The three Democrats who will influence Reagan foreign policy
Were I the foreign minister of a friendly or allied country - Britain, France, West Germany, etc. - I'd send off a note this week to my ambassador in Washington suggesting that he spend as much time as possible cultivating three members of the United States Senate: Sen. Robert Byrd (D) of West Virginia, Sen. Claiborne Pell (D) of Rhode Island, and Sen. Sam Nunn (D) of Georgia. I would suggest cultivating those three because recent events have brought quite a change in Washington. Over the past six years, most of the initiative in foreign policy has come from the Reagan White House, with the Senate (which enjoys a constitutional mandate to ``advise'' the President in foreign affairs, as well as the constitutional right to give or withold its ``consent'') mostly consenting and only occasionally lagging in consent.
From now on the story will be different. Mr. Reagan may propose, but he will be allowed to go down any of his favorite roads only if he can first persuade these three men that he is on a sound course. And sometimes they, not he, will be taking the initiative.
Add as an extra reason that one of them, Sam Nunn of Georgia, just might be the next president of the US, for which the election is now only two years away.
The Democratic Party is looking around for a new face in its leadership. The November elections put the spotlight on two persons not previously prominent in speculation about the US's future. Senator Nunn is one of these. The other is Michael Dukakis, just reelected by a whopping majority as governor of Massachusetts, a state that happens right now to be enjoying a roaring economic boom.
Senator Byrd is now the majority leader in the Senate. Senator Pell heads the Committee on Foreign Relations, and Senator Nunn heads the Committee on Military Affairs.
Those three men, during the last two years of the Reagan presidency, will have a large say in deciding how much money is to be spent on Mr. Reagan's Strategic Defense Initiative (SDI), whether the undeclared war against Nicaragua is to be continued or attenuated, and whether Mr. Reagan should renew his explorations into the possibility of an arms control agreement.
One can see a possible piece of delicate bargaining in the future. The three important senators could, in effect, offer the President's funds for both SDI and for fighting Nicaragua in proportion to the earnestness of his efforts to seek accommodation with the Soviets. Certainly funds for those projects will be calibrated according to senatorial wishes. And certainly there will be no more clandestine operations being run from the White House without the prior knowledge or consent of those three senators.

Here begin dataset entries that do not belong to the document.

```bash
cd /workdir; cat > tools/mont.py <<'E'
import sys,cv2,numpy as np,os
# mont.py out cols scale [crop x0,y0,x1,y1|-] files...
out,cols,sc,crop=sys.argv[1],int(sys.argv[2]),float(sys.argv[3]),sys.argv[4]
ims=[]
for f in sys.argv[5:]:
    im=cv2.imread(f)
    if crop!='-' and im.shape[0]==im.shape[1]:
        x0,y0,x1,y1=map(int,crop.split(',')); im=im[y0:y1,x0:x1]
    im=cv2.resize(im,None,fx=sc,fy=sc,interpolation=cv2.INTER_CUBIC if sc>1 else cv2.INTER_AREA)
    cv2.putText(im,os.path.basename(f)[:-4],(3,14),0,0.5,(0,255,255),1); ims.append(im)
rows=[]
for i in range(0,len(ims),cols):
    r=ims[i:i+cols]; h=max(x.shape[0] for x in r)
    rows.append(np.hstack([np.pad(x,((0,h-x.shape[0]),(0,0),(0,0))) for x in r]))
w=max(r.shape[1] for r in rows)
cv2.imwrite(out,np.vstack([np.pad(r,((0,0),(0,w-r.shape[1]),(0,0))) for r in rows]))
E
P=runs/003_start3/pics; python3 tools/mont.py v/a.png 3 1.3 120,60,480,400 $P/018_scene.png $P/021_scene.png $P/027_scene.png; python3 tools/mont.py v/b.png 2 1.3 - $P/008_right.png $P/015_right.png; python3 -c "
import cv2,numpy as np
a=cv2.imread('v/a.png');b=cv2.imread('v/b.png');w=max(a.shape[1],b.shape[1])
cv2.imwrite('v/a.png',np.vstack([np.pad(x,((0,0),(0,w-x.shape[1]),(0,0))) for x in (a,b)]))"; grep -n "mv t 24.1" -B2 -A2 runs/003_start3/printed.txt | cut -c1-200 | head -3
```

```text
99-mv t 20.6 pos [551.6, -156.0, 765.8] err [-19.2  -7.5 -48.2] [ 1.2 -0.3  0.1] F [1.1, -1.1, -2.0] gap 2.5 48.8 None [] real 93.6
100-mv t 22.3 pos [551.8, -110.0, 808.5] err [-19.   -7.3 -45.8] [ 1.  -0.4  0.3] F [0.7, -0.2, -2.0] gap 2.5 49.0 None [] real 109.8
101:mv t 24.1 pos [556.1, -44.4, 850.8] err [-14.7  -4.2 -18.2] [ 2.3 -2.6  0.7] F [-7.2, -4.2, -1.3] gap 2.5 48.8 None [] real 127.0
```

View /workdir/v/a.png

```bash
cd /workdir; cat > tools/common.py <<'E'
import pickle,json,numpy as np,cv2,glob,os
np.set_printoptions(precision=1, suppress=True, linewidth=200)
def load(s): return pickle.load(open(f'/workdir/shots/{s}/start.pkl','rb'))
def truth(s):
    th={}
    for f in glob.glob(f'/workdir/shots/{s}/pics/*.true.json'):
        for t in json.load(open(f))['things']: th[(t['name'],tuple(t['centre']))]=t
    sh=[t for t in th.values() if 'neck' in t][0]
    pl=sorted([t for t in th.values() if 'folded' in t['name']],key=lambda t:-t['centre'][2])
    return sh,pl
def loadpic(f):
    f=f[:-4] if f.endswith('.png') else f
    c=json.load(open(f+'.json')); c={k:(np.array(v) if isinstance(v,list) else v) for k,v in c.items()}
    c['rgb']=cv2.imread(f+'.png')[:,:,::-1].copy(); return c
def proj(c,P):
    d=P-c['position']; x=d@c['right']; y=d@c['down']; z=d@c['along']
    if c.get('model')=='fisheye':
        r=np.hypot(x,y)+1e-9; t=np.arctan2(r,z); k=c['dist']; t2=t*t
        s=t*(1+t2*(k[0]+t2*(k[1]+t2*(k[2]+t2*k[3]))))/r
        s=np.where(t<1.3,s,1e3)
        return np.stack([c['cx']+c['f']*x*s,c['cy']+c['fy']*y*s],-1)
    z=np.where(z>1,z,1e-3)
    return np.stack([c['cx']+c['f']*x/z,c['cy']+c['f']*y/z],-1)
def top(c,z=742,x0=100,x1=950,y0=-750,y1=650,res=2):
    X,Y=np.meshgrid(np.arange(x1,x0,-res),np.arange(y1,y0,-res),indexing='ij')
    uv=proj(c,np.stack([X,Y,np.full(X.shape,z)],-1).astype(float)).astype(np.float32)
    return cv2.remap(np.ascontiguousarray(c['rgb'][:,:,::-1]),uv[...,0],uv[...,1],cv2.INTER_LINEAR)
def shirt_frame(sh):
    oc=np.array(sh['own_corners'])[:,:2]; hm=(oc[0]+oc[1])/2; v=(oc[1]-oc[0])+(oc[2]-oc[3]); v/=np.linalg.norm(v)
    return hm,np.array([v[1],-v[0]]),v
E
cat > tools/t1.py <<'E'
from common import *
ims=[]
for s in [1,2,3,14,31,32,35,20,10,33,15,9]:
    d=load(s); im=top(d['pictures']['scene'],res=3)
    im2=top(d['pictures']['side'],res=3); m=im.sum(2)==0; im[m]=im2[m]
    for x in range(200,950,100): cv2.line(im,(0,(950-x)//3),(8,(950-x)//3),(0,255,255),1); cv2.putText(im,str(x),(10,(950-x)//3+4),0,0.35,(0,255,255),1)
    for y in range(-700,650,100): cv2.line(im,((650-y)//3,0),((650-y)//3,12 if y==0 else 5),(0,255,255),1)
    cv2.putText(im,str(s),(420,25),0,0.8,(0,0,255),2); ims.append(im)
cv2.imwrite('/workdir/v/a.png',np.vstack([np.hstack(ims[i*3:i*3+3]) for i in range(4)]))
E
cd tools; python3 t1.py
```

These changes follow inevitably from the elections, from the disclosure of a gunrunning operation to the contra rebels fighting the Nicaraguan government (the Eugene Hasenfus affair), and from the exposure of the attempt to buy hostages by delivering guns to Iran.
President Reagan's popularity seems to be as high as ever, but his ability to influence Congress and take the initiative in foreign affairs is another matter. In this month's election, he tried to persuade the voters that he needed a majority of senators from his own party in order to carry through his policies. Either the voters were uninterested in the Reagan policies or unpersuaded by his arguments. They gave the Democrats control of the Senate by a wider margin than the Democrats had dared expect or than the Republicans had feared. The change will probably make only a marginal difference in domestic policy. It could be decisive in foreign policy.
Not only did the election hand control of the Senate over to the Democrats. Confidence in the competence of the Reagan foreign policy has also been shaken, in both allied capitals and in the Congress. The gunrunning to Nicaragua was bungled. So was the buying of hostages with guns to Iran (in flagrant violation of Mr. Reagan's own rhetorical precepts). And the evidence mounts that Mr. Reagan was maneuvered by the Soviets at the Iceland summit into agreeing, or appearing to agree, to arms reductions that would have damaged the alliance.
Obviously, the alliance is not going to break up because Mr. Reagan fumbled the summit or because the White House staff has been proved incompetent at gunrunning and hostage-buying. None of the allies will quit the alliance. But from now on more consideration will be given by the Reagan administration to the interests of the allies and to the wishes of the Senate.
All of the above makes it seem more likely that the Reagan era in both foreign and domestic policy is running down. If the Soviets read this to mean that they might as well put off serious business with the Americans until there is a new person in the Oval Office, it would not be surprising. On on the other hand, Mr. Reagan may be especially anxious now to achieve something that will make him memorable in the history books. The Soviets should think twice before deciding to sit out the balance of the Reagan term.